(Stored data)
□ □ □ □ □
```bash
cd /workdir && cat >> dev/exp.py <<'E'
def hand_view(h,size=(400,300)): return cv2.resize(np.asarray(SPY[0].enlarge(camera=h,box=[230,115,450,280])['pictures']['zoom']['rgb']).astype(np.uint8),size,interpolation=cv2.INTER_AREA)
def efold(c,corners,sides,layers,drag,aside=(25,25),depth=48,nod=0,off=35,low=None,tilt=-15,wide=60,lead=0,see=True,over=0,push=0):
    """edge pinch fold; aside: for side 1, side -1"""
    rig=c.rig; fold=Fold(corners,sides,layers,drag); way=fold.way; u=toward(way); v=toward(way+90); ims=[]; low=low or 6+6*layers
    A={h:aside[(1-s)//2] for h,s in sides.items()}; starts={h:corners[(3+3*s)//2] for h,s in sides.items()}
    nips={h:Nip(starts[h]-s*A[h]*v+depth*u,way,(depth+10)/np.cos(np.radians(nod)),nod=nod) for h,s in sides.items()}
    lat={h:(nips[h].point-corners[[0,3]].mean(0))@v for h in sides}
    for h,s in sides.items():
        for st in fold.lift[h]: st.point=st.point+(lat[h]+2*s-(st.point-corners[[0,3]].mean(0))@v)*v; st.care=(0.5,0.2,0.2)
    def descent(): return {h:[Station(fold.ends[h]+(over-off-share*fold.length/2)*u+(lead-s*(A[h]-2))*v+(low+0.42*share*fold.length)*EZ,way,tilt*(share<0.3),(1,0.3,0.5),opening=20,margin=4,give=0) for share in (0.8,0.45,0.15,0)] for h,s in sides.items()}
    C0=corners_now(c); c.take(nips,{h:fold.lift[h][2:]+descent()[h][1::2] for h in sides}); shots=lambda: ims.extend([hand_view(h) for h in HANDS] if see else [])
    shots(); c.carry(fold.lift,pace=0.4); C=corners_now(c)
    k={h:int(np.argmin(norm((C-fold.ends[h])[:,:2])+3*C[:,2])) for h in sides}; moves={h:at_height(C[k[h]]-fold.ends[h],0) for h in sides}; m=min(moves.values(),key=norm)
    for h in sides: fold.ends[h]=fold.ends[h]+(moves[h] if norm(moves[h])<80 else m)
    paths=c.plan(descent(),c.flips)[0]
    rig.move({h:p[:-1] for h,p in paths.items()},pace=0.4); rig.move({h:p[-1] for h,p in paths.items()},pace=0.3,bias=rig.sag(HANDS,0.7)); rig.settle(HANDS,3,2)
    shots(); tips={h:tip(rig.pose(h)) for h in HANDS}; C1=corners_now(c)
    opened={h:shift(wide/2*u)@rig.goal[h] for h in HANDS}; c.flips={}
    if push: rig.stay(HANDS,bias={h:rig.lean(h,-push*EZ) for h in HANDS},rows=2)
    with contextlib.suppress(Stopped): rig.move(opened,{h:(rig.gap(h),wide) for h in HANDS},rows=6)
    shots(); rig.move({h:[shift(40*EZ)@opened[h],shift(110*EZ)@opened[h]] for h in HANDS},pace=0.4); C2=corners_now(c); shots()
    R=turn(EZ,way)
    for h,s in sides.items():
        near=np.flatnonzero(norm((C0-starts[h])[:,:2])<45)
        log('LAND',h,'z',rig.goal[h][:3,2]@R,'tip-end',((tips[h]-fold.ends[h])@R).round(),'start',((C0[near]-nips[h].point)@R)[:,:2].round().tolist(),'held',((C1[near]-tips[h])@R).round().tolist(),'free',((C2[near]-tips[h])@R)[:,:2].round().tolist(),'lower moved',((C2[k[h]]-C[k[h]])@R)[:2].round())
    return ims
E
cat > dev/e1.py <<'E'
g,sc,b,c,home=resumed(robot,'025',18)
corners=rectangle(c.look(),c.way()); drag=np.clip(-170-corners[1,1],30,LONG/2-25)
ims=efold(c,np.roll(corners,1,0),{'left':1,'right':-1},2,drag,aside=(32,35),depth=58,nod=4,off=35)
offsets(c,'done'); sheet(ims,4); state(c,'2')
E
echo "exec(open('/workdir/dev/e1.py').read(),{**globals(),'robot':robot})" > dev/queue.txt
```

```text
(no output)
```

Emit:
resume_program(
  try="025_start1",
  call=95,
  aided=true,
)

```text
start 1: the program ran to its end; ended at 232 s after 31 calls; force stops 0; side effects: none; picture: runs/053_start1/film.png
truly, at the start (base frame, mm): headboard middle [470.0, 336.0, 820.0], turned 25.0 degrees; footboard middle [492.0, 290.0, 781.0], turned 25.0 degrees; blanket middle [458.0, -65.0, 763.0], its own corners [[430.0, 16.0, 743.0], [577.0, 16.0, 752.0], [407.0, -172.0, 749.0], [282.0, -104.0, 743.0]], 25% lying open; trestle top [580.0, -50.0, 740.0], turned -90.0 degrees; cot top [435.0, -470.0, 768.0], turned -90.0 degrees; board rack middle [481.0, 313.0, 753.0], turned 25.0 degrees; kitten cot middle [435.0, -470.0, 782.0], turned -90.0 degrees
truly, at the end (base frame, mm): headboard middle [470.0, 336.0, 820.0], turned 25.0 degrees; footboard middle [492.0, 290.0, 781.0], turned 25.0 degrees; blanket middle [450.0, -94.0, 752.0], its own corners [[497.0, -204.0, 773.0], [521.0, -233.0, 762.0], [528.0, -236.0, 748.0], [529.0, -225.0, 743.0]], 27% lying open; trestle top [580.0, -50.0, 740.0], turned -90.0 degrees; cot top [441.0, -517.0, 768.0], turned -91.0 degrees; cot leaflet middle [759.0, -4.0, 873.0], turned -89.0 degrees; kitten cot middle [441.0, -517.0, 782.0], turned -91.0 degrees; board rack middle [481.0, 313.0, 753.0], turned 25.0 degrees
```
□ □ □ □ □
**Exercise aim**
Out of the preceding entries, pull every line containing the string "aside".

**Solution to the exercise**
def efold(c,corners,sides,layers,drag,aside=(25,25),depth=48,nod=0,off=35,low=None,tilt=-15,wide=60,lead=0,see=True,over=0,push=0):
    """edge pinch fold; aside: for side 1, side -1"""
    A={h:aside[(1-s)//2] for h,s in sides.items()}; starts={h:corners[(3+3*s)//2] for h,s in sides.items()}
ims=efold(c,np.roll(corners,1,0),{'left':1,'right':-1},2,drag,aside=(32,35),depth=58,nod=4,off=35)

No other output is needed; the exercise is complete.